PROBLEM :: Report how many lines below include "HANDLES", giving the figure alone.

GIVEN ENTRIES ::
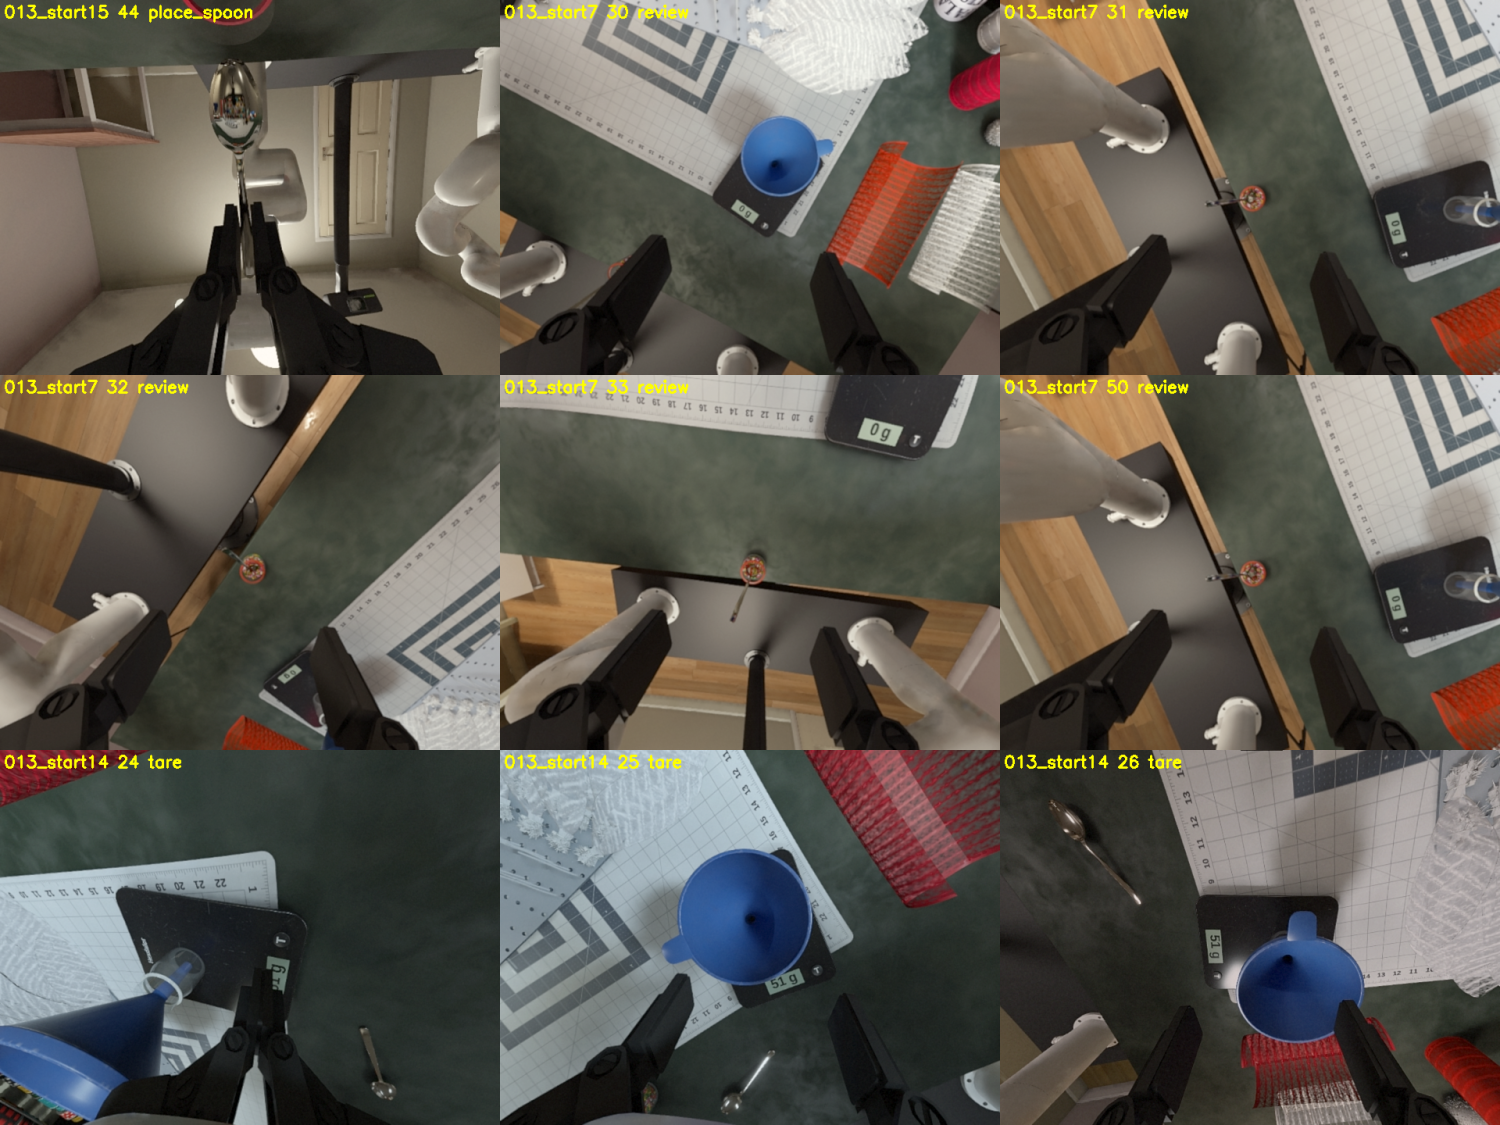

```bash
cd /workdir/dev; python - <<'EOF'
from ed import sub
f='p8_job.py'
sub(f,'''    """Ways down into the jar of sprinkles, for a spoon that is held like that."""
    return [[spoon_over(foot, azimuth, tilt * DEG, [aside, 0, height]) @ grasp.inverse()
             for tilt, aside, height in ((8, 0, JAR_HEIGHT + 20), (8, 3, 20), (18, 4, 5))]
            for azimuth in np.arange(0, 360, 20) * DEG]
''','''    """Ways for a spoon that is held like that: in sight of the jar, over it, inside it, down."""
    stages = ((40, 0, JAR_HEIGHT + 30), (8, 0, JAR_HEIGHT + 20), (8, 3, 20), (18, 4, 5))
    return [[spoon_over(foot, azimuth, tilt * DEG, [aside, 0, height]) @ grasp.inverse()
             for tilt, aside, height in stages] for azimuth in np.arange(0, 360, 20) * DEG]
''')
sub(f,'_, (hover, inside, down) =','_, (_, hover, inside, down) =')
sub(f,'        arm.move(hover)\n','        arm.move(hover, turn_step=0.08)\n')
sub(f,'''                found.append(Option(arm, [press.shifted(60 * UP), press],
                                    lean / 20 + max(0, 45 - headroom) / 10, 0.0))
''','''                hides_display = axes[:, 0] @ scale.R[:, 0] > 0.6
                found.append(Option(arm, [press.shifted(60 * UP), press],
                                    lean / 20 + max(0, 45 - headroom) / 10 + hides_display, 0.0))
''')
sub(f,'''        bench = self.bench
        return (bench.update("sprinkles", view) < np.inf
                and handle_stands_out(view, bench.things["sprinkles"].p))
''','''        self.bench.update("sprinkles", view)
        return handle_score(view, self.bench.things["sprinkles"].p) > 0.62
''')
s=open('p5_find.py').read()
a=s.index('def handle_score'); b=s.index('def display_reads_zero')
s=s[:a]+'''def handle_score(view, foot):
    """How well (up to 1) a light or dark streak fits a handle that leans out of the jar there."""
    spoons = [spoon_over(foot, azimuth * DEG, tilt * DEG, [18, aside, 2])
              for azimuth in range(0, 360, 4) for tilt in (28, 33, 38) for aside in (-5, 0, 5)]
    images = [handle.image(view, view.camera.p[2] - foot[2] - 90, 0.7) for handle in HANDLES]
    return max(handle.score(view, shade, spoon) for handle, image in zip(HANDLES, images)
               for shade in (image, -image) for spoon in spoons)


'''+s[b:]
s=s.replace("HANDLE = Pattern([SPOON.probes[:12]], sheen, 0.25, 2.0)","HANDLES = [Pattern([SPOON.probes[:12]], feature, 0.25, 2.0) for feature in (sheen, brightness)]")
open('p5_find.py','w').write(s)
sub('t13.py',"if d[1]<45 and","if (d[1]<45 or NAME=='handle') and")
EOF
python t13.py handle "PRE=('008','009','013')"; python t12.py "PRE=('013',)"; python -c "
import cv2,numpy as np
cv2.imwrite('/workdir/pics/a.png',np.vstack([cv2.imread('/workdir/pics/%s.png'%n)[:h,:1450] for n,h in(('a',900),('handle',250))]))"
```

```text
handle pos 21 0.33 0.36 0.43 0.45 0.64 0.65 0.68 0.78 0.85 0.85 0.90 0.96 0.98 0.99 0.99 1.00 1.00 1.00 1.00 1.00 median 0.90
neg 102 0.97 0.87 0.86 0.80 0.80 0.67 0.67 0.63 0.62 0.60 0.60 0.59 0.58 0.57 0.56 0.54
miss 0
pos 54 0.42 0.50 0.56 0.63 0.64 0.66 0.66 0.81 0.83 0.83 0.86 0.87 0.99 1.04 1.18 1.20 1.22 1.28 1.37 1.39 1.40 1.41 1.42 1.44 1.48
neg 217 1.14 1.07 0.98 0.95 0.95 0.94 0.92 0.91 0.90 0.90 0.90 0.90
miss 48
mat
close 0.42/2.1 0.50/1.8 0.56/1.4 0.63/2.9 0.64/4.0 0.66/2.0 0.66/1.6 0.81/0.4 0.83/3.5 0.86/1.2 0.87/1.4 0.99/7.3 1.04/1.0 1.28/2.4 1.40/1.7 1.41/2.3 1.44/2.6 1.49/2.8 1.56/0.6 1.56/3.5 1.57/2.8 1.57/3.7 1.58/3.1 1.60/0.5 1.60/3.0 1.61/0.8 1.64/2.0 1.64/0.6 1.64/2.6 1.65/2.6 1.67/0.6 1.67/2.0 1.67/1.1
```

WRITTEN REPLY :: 3